Number.MAX_VALUE; // 1.7976931348623157e+308
Number.MIN_VALUE; // 5e-324
  • To learn more about the Number object,visit MDN.

Math Object

  • The Math object in Javascript provides a set of methods for performing mathematical operations.
console.log(Math.abs(-10)); // 10
console.log(Math.ceil(1.1)); // 2
console.log(Math.floor(1.9)); // 1
console.log(Math.round(1.5)); // 2
console.log(Math.max(1, 2, 3)); // 3
console.log(Math.min(1, 2, 3)); // 1
console.log(Math.random()); // 0.12345678901234567 (random number between 0 and 1)
console.log(Math.pow(2, 3)); // 8
console.log(Math.sqrt(16)); // 4
console.log(Math.cbrt(8)); // 2
console.log(Math.sin(Math.PI / 2)); // 1
console.log(Math.cos(0)); // 1
console.log(Math.tan(Math.PI / 4)); // 1
  • To learn more about the Math object,visit MDN.

Date and Time

  • The Date object in Javascript provides a set of methods for working with dates and times.
let date = new Date(); // New keyword is used to create a new Date object.
console.log(date); // "Day Month Date Year Hours:Minutes:Seconds GMT+Timezone"
// Methods of the Date object
console.log(date.getFullYear()); // 2024
console.log(date.getMonth()); // 10 (0-11)
console.log(date.getDate()); // 15
console.log(date.getHours()); // 10
console.log(date.getMinutes()); // 10
console.log(date.getSeconds()); // 10
console.log(date.getDay()); // 3 (0-6)
console.log(date.getTime()); // 1726358410000 (milliseconds since January 1, 1970)
console.log(date.toLocaleString()); // "Day Month Date Year Hours:Minutes:Seconds GMT+Timezone"
console.log(date.toLocaleDateString()); // "Day Month Date Year"
console.log(date.toLocaleTimeString()); // "Hours:Minutes:Seconds"
// We can also use the toLocaleString method to format the date.
console.log(date.toLocaleString('default', {month: 'long'})); // "Day Month Date Year"
  • To learn more about the Date object,visit MDN.

Symbols in JavaScript

Symbols create unique identifiers that help prevent naming conflicts.

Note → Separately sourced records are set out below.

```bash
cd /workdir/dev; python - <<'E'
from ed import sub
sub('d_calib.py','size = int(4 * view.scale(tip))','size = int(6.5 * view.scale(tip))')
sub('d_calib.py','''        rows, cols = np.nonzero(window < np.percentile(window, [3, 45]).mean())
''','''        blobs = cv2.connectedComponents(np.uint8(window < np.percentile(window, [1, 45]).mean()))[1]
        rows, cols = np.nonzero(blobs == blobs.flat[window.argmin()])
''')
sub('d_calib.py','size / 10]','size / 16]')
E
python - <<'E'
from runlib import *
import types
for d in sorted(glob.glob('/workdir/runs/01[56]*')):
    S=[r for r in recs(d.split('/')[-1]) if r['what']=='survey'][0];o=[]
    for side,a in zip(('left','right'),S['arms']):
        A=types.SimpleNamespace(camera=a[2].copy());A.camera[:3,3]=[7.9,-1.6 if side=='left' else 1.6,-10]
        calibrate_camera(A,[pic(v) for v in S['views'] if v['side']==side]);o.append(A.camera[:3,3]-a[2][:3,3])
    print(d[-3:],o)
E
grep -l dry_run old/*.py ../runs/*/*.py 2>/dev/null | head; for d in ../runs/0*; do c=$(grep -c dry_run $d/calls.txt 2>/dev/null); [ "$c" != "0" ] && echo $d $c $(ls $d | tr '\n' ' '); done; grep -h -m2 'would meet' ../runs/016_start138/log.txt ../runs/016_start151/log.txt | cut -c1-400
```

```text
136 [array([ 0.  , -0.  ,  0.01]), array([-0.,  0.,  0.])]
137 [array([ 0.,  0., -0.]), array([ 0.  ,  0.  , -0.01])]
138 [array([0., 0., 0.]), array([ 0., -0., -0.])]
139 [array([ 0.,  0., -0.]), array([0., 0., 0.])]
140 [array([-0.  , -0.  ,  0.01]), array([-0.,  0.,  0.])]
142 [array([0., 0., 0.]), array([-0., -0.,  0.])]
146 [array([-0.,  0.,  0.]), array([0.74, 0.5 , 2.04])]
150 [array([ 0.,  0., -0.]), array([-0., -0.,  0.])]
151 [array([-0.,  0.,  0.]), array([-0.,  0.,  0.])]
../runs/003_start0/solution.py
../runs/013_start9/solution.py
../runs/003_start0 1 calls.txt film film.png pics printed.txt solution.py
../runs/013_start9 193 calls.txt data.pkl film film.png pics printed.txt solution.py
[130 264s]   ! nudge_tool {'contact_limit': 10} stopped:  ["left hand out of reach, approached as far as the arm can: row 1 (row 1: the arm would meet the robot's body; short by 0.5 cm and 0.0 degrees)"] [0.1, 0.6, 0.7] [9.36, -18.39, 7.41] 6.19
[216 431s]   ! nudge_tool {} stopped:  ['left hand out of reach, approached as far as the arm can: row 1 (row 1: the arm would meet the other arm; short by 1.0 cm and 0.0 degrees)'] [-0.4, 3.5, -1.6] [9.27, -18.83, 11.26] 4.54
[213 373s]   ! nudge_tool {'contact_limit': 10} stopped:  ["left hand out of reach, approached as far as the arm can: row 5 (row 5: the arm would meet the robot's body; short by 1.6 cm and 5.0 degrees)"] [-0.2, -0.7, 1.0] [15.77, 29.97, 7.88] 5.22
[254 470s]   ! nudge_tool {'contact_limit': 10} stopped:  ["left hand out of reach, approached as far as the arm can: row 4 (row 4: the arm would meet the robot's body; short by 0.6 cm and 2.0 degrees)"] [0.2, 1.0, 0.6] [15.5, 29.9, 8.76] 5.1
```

  • Here is an example of how Symbols can be used to create private properties of an object.
  • We developed a game and we want to store the score of the player in a private property.We can use a Symbol to create a unique key for the score property.
  • Symbols are not enumerable/iterable and are not accessible using regular object inspection.
  • If another developer wants to add a new property with the same name as the Symbol,it will not override the existing property.
// Create a Symbol for tracking game score
const scoreKey = Symbol('score');
const gamePlayer = {
name: 'Player 1',
level: 1,
[scoreKey]: 0, // "Private" score counter using Symbol
// Methods to work with the score
addPoints(points) {
this[scoreKey] += points;
},
getScore() {
return this[scoreKey];
}
};
// Using the game player
gamePlayer.addPoints(100);
console.log(gamePlayer.getScore()); // 100
// Regular object inspection won't show the score
console.log(Object.keys(gamePlayer)); // ['name', 'level']
// Another developer can't accidentally override our score system
gamePlayer.score = 999; // This creates a different property
console.log(gamePlayer.score); // 999
console.log(gamePlayer.getScore()); // Still 100

This shows how Symbols can help create properties that won’t conflict with other property names, useful when building reusable code or libraries.